But it was still a tough decision.  It cost me more than the alu bike would and it weighs about a pound and a half more, neither being convincing arguments for buying it.  It is out of fashion, but so am I.  And I have to admit that I got a certain satisfaction when I thought about riding that steel frame in world full of resin injected, carbon wrapped, moulded machines.  Can you imagine the looks from the cycling cognoscenti as I ride past them on the road?  Makes me grin just thinking about it.

So parts gathering is well in hand and soon the wrenches will be spinning in earnest.  Will reality match my heart's desire?  We shall see.

If not, I can always blame Cupid.

Thursday, August 29, 2013

Les vrais hommes montent acier.


I slide back in the saddle as I click up a gear and push harder on the pedals.  The French countryside gently rises to meet me and field stone walls flash by in a blur.  A cigarette dangles out of the corner of my mouth, the ash threatening to break off and land down the front of my wool jersey.  I do not care.  My sweat will put out the embers.

I am a man and real men ride steel.




As I pass a roadside cafe' the smell of croissants and coffee wafts through the air and mixes with the smell of the farm, my sweat, and cigarette smoke.  It is a heady and familiar mix.  I wonder to myself...when did I last wash that wool jersey?  I cannot remember.  It does not matter.  "Elle est ce qu'elle est".

I am a man and real men ride steel.




Women watch me as I ride by.  They desire me.  Their husbands scowl.  They envy me.  My cigarette is done so I toss it aside and reach into my jersey pocket for a baguette.  I ride on.  The world does not stop while I eat so why should I?

I am a man and real men ride steel.




My hair does not blow in the wind and the rain.  Chain lube and hair oil.  Is there a difference?  "Non!"  I squint into the rain as it hits my face.  Hair grease...chain grease...a squint into the rain.
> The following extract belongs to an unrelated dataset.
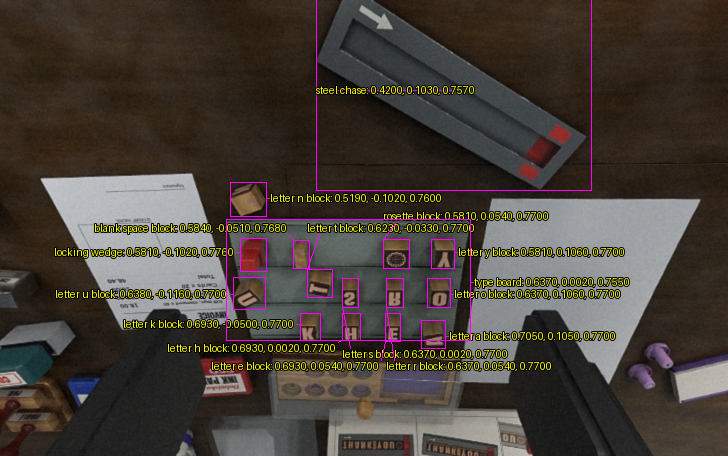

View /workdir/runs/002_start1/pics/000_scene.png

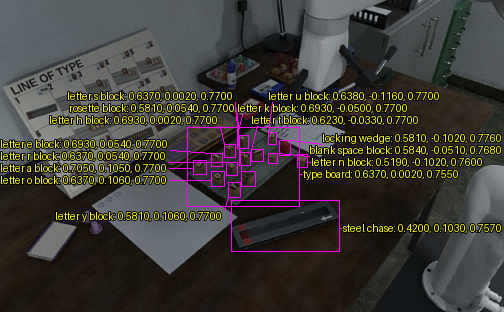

I am a man and real men ride steel.




I ride past a group of other men on steel bikes.  We know things.  Secret things.  Man things.  Steel things.  We squint at each other but do not wave.

We are men and real men ride steel.




A car drives up alongside me and the passenger, a French woman with pouting lips and wild hair, opens the door as we stop to talk and says that I am late.  I am French.  I do not care if I am late.   There are mountains to climb.  French mountains.  She secretly wants me...in my wool jersey.

The woman is persistent.  She says I am late for work, turns away and leaves.  That voice?  I know that voice.  When did my wife start speaking French?  I open my eyes and look around my bedroom and the French woman, the pouting lips, the countryside, the smells all come to a screeching halt as the reality of life comes crashing into focus.  Oh yeah.  It's Monday.  I am not in France.  I do not smoke.  No husbands scowl at my existence.  I am late, the world is still not waiting for me and we are fresh out of baguettes.

But there is a shiny, new steel road bike frame sitting in a box in the corner.  That part is real and the road lies ahead.  Ladies...I am on my way!

"Les vrais hommes montent acier."



Sunday, December 11, 2011

The grateful dead ride

Saturday was my 'rising up from the dead' ride after the plague visited my sinuses for a few days.  The drugs were working miracles and I was either going to enjoy a ride or die trying.  I sent out a few invites for a singlespeed only ride on a local trail that is a crown jewel of the forest.  The oak trees up there are not the typical Live Oak that stays green all year, but these trees turn color and drop their leaves in big drifts of clutter that gather in all the sweeping corners of the trail, or, at least they do that just as soon as they are done placing acorns on the rest of it.  So what you have then is a stratified layer of detritus that is deadly and lovely all at the same time.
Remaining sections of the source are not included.